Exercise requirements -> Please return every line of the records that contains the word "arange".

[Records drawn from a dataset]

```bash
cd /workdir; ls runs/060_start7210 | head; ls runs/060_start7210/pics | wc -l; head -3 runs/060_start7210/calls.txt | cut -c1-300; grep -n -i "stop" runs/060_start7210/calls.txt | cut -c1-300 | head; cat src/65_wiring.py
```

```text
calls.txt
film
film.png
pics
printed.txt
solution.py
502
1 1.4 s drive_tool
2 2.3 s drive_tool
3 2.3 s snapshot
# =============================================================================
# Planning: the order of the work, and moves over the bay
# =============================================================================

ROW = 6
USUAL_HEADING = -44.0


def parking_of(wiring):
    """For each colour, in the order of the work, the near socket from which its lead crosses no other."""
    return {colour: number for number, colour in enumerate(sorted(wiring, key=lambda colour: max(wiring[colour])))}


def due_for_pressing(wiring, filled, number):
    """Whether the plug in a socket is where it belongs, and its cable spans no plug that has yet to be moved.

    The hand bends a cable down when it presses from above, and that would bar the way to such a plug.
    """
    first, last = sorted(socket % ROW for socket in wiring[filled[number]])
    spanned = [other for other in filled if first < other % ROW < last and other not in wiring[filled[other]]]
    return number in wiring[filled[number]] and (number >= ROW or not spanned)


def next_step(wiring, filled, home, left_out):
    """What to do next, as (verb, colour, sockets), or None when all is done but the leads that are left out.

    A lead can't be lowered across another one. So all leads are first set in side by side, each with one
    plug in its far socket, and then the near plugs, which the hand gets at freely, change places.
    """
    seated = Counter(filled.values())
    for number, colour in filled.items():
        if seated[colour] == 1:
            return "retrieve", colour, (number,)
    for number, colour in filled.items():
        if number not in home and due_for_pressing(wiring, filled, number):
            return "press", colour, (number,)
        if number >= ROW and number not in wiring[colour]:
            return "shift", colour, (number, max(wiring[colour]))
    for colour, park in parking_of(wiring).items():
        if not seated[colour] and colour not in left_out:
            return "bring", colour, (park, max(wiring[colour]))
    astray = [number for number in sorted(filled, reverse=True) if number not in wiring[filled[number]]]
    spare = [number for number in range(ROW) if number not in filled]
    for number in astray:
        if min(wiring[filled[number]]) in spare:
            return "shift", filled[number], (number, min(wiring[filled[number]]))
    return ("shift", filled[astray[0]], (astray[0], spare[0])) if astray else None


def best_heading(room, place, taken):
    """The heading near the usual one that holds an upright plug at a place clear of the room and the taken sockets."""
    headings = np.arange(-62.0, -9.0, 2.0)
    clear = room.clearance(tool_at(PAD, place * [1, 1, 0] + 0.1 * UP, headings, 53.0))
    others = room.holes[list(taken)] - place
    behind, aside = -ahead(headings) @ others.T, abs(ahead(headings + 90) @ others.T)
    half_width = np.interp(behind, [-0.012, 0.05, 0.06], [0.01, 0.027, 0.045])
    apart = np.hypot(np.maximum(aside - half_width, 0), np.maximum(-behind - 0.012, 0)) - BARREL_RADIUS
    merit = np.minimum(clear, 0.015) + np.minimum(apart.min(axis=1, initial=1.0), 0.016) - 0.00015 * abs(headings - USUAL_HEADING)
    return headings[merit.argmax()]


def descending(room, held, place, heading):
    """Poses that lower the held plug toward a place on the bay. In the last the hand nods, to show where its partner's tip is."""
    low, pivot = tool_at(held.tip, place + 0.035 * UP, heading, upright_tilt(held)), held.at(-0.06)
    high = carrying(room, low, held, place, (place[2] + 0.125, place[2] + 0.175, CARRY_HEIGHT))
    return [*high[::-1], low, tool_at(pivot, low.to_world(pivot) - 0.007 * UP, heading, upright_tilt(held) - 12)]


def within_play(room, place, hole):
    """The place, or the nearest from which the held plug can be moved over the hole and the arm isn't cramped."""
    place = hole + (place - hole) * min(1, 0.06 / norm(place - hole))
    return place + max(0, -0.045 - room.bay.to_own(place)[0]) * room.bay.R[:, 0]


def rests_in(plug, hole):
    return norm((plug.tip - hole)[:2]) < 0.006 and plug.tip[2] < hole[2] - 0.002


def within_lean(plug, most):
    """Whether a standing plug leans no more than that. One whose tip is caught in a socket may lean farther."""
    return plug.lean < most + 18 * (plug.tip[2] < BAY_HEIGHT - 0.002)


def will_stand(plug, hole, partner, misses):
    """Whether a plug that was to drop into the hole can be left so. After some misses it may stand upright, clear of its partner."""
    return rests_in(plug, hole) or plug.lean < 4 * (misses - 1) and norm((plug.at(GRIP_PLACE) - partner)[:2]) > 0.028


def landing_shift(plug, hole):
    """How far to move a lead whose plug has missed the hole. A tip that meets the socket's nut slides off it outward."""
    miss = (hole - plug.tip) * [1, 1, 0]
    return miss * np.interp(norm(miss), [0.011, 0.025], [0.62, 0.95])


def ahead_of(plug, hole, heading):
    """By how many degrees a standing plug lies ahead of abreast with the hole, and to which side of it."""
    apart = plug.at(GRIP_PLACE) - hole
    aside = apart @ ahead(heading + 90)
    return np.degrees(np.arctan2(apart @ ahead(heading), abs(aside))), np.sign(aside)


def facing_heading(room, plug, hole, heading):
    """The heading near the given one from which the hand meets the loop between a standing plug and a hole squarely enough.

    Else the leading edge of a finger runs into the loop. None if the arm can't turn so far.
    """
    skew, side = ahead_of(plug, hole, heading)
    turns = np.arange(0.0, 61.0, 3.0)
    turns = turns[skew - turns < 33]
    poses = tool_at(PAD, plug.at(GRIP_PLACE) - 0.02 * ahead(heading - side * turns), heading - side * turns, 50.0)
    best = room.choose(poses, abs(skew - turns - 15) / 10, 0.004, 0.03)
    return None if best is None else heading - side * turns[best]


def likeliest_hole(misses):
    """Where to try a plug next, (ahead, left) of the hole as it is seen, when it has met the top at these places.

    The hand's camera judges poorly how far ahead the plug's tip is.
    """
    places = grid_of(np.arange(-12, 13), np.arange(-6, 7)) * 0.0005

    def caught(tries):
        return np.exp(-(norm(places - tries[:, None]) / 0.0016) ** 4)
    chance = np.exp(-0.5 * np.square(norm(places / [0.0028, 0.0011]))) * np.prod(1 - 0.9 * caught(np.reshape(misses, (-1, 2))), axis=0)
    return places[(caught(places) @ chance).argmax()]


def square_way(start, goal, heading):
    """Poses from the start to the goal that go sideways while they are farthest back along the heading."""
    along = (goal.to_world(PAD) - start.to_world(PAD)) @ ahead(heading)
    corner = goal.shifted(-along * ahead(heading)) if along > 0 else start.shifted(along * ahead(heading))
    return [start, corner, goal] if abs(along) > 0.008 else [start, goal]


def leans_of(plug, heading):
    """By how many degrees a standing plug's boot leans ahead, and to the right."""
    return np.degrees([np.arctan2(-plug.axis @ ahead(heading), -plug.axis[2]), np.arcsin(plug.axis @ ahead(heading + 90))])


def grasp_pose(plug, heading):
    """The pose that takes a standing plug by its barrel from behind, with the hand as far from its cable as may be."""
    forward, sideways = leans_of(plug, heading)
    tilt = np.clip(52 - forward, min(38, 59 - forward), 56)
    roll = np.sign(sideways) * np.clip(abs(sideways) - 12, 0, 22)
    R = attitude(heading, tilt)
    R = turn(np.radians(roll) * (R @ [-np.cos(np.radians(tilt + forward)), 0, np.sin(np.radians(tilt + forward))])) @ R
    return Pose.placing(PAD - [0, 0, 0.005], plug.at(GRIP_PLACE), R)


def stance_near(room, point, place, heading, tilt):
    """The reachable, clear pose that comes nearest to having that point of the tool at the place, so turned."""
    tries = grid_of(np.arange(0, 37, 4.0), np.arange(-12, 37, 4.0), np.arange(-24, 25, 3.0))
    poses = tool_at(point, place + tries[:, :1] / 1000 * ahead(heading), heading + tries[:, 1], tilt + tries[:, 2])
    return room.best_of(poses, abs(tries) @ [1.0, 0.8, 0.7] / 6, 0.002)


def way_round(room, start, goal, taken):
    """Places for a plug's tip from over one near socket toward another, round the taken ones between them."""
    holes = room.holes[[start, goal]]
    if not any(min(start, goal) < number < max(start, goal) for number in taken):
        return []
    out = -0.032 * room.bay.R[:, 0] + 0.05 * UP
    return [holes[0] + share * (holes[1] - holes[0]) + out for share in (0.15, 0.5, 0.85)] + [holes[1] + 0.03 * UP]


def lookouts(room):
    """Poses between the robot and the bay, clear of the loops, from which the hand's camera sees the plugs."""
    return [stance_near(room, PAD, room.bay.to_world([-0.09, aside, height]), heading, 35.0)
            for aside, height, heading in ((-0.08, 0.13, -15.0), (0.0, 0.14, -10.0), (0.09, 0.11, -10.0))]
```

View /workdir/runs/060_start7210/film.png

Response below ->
    headings = np.arange(-62.0, -9.0, 2.0)
    turns = np.arange(0.0, 61.0, 3.0)
    places = grid_of(np.arange(-12, 13), np.arange(-6, 7)) * 0.0005
    tries = grid_of(np.arange(0, 37, 4.0), np.arange(-12, 37, 4.0), np.arange(-24, 25, 3.0))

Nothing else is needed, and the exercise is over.